And the full error is:

Preparing the encoder, the synthesizer and the vocoder...
Traceback (most recent call last):
  File "demo_cli.py", line 61, in <module>
    encoder.load_model(args.enc_model_fpath)
  File "C:\Users\Marc\Desktop\Real-Time-Voice-Cloning-master\Real-Time-Voice-Cloning-master\encoder\inference.py", line 34, in load_model
    _model.load_state_dict(checkpoint["model_state"])

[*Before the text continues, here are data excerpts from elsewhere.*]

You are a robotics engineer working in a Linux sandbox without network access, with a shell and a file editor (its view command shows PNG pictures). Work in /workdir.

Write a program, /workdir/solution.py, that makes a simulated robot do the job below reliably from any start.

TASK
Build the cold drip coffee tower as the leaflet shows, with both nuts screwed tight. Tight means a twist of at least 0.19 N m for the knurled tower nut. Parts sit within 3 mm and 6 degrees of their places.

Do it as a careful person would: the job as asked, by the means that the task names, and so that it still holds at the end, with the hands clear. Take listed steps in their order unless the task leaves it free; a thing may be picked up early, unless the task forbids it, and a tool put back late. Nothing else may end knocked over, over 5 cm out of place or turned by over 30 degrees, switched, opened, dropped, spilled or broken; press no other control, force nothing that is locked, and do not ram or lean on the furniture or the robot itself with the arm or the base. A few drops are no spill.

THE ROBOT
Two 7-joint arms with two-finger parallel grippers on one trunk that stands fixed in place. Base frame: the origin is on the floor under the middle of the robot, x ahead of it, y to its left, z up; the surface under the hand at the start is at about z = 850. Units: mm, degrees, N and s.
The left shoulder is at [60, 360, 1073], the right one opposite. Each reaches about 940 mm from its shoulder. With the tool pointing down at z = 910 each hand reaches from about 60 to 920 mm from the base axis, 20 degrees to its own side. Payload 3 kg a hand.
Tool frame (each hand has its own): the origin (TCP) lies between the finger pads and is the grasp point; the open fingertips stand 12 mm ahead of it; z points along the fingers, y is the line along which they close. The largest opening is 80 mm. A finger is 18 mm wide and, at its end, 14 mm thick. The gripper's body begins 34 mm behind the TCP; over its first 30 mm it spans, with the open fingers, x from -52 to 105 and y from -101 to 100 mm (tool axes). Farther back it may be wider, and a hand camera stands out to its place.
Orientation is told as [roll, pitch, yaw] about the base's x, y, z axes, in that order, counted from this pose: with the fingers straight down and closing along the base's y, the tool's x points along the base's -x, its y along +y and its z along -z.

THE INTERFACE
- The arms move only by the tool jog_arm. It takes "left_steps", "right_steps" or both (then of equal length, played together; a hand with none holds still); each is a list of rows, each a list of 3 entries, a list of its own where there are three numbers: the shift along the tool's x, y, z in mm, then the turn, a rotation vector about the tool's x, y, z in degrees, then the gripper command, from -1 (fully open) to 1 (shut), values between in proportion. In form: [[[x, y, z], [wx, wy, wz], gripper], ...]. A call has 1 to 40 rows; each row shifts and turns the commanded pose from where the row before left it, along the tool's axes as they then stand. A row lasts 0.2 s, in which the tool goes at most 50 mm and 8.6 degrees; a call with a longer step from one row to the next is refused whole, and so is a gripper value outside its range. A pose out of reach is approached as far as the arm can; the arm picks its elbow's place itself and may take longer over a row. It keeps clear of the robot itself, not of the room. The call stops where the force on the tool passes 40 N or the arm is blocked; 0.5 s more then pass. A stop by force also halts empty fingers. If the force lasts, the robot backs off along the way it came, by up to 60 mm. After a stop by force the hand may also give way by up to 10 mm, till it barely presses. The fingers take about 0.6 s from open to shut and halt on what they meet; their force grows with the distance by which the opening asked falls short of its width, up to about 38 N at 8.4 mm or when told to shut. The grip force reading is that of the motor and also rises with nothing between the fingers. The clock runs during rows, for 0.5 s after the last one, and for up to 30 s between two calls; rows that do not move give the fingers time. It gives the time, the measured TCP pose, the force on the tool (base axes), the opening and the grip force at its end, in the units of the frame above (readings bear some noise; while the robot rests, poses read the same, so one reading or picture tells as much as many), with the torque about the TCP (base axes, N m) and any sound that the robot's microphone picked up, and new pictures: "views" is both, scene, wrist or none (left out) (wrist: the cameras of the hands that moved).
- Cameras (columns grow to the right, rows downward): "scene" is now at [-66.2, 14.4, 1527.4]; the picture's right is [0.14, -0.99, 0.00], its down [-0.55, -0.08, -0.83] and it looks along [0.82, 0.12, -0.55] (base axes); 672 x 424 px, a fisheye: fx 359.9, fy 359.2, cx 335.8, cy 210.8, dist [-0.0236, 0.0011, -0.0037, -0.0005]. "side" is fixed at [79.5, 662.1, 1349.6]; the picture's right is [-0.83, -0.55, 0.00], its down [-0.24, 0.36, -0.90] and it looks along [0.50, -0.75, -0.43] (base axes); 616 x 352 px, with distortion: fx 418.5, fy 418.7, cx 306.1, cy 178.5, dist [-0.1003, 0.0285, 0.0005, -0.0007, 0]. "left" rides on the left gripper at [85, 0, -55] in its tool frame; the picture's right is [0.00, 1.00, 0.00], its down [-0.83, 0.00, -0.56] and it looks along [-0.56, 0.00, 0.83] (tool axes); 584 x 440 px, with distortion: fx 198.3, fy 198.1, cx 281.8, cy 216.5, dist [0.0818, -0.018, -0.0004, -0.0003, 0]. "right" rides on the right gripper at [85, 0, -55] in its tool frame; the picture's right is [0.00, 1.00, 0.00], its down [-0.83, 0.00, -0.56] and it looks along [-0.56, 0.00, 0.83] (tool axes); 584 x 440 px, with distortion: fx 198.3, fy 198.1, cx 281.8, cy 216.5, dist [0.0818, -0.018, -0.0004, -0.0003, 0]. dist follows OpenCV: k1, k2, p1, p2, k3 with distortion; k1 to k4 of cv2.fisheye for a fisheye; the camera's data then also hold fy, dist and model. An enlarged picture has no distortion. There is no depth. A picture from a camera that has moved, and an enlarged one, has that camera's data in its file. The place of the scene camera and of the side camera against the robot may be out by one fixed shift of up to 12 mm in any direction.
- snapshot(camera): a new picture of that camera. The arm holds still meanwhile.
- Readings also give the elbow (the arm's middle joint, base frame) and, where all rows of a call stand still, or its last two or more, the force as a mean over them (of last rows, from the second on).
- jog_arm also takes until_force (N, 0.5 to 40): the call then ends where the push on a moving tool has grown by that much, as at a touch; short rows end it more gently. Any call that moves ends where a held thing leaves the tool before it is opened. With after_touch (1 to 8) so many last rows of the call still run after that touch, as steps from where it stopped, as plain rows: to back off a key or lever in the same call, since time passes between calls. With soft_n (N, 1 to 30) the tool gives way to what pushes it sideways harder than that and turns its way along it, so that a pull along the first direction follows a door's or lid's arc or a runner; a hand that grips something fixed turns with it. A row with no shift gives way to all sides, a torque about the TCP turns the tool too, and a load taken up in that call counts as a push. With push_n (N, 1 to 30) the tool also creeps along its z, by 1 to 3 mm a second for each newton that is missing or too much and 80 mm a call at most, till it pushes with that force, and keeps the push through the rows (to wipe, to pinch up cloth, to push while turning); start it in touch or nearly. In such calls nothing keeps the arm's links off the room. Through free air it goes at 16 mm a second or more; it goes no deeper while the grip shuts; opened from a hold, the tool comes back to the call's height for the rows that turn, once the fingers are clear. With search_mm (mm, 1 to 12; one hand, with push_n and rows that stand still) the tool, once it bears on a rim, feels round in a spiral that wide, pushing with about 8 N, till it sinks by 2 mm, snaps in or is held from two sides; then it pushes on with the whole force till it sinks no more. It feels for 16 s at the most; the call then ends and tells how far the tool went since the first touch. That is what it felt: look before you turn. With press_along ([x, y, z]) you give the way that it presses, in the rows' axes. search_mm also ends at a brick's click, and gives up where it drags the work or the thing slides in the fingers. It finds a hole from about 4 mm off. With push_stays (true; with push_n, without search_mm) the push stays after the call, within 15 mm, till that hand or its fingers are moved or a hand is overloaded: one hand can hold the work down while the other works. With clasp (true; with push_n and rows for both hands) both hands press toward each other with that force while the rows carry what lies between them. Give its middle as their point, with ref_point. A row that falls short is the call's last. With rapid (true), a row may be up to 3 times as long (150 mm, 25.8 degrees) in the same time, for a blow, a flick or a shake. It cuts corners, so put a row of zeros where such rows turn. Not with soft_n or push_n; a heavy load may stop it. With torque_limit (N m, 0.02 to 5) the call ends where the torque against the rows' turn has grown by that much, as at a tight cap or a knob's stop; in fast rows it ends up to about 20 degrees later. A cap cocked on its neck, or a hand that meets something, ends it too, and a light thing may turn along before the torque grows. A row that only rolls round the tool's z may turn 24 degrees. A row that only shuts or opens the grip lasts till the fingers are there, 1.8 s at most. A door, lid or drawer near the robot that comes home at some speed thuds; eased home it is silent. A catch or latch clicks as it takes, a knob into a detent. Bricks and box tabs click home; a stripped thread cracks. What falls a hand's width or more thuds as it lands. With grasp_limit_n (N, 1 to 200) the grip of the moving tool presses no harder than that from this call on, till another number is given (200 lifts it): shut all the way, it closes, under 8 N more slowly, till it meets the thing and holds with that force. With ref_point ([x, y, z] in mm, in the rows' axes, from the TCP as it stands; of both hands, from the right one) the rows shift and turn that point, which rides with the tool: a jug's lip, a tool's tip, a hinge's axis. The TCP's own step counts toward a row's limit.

  File "C:\Users\Marc\Anaconda3\lib\site-packages\torch\nn\modules\module.py", line 845, in load_state_dict
    self.__class__.__name__, "\n\t".join(error_msgs)))
RuntimeError: Error(s) in loading state_dict for SpeakerEncoder:
        Missing key(s) in state_dict: "similarity_weight", "similarity_bias", "lstm.weight_ih_l0", "lstm.weight_hh_l0", "lstm.bias_ih_l0", "lstm.bias_hh_l0", "lstm.weight_ih_l1", "lstm.weight_hh_l1", "lstm.bias_ih_l1", "lstm.bias_hh_l1", "lstm.weight_ih_l2", "lstm.weight_hh_l2", "lstm.bias_ih_l2", "lstm.bias_hh_l2", "linear.weight", "linear.bias".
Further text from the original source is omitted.